OpenAI’s partner list — spanning legacy holding companies like WPP and Publicis and digital players like Criteo and StackAdapt — signals that the company is plugging into existing ad-buying workflows, not asking media buyers to reinvent the wheel.

The promise to advertisers is reach plus intent. ChatGPT sits at the center of millions of high-intent queries — from coding fixes and travel planning to financial guidance and health questions — but OpenAI is adamant that advertisers will only see “aggregated performance data,” not individual conversations.
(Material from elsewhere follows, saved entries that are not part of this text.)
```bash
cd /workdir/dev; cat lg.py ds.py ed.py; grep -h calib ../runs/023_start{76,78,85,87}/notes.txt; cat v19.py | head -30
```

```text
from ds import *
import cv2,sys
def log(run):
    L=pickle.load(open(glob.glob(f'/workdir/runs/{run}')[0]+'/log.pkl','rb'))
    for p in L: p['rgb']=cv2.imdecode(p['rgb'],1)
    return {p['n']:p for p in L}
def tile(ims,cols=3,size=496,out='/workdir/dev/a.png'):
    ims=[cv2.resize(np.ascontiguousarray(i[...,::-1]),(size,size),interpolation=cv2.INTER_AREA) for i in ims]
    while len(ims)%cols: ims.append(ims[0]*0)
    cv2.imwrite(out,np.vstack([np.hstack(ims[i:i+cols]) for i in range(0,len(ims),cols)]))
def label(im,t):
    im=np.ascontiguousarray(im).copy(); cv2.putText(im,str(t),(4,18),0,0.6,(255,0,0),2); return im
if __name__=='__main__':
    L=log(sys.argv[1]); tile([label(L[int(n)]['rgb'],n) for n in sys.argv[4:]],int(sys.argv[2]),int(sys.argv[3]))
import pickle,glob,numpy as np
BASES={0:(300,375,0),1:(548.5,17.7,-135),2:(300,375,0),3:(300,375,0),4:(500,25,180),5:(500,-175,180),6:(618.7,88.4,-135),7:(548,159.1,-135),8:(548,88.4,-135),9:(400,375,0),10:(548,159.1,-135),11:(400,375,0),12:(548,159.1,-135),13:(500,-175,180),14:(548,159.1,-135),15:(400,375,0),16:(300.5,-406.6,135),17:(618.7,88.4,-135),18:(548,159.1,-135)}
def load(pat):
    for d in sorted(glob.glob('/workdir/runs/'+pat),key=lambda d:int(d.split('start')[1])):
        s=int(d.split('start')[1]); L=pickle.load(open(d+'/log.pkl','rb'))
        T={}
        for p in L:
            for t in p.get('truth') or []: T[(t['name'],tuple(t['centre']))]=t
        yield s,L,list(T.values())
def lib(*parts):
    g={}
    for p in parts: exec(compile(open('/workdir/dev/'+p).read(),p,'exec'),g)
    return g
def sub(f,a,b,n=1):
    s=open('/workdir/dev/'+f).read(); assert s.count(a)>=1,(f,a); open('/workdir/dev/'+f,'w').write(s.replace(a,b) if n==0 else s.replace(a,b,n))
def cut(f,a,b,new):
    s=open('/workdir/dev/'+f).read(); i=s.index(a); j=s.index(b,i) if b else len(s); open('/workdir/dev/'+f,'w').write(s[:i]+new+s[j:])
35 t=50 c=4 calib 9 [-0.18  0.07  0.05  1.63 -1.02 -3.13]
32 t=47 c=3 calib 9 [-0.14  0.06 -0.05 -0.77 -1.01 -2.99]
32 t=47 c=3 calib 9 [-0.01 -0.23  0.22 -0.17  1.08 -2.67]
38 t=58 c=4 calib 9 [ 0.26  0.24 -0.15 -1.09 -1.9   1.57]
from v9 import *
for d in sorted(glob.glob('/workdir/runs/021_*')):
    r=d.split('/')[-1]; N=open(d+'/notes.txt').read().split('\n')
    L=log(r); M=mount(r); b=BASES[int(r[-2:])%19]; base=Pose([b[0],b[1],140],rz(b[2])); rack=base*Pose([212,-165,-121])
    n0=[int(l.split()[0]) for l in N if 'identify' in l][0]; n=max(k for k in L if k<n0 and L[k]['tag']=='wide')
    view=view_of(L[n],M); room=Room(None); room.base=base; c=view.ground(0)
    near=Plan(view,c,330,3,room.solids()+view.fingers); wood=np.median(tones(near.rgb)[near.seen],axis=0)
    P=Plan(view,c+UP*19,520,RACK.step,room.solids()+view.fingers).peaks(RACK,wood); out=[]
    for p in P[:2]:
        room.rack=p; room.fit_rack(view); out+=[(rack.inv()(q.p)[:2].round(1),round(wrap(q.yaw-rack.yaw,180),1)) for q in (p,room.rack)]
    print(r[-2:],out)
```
The Ads Manager is pitched as accessible to “companies of all sizes, from SMBs and startups to global brands, to grow their businesses via ChatGPT.” With CPC bidding and budget controls, this starts to look like a search-style performance channel layered into AI chat.

If OpenAI can deliver measurable outcomes without the invasive tracking that defined the last generation of ad tech, it could set a precedent for how monetization works in generative AI. If not, it risks importing all the old problems into a more intimate medium.

The user’s dilemma: free, but at what cost?

For users, the trade-off is blunt: keep ChatGPT free and increasingly capable, but accept that the interface will be commercialized — unless you pay to make the ads go away.

OpenAI underscores that “Plus, Pro, Business, Enterprise, and Education tiers will not have ads,” reasserting a two-tier internet: ad-supported for the masses, ad-free for those who can afford subscriptions or corporate licenses.

The company insists that “people keep meaningful control over their experience,” signaling that users will have at least some ability to manage or mute ad exposure, and reiterates that “conversations stay private” and are not shared with advertisers.

Still, the very act of placing paid messages beside AI-generated guidance on “important and personal tasks” invites scrutiny. How aggressively can OpenAI personalize ad relevance without breaching the spirit of its own promises?

The road ahead: global rollout, global scrutiny

Chronologically, OpenAI’s move looks less like an experiment and more like a phased rollout of a core revenue pillar:

  • Early pilot – OpenAI works directly with a “small group of advertisers” to test ChatGPT campaigns and refine its ad principles.
  • May 5, 2026 – The company announces expanded buying options, a partner ecosystem, CPC bidding, and the beta self-serve Ads Manager for U.S. advertisers.
  • May 7, 2026 – OpenAI confirms that it is “beginning to test ads in ChatGPT in the U.S.” for logged-in adult users on Free and Go tiers, with higher-paid plans remaining ad-free.
  • Coming weeks and months – The ads pilot is slated to expand first to Canada, Australia, and New Zealand, then to the U.K., Mexico, Brazil, Japan, and South Korea, with ambitions to reach “many more markets this year.”

At each step, OpenAI repeats three mantras: ads will not change ChatGPT’s answers; conversations will remain private; and users will retain control.

Whether that’s enough to keep regulators, privacy advocates, and everyday users on side will depend less on the blog posts and more on the lived experience: which questions trigger ads, how aggressively they’re targeted, how easy they are to dismiss — and whether an AI assistant that helps you plan your life can really stay neutral when there’s now a line item on the balance sheet called “Ads.”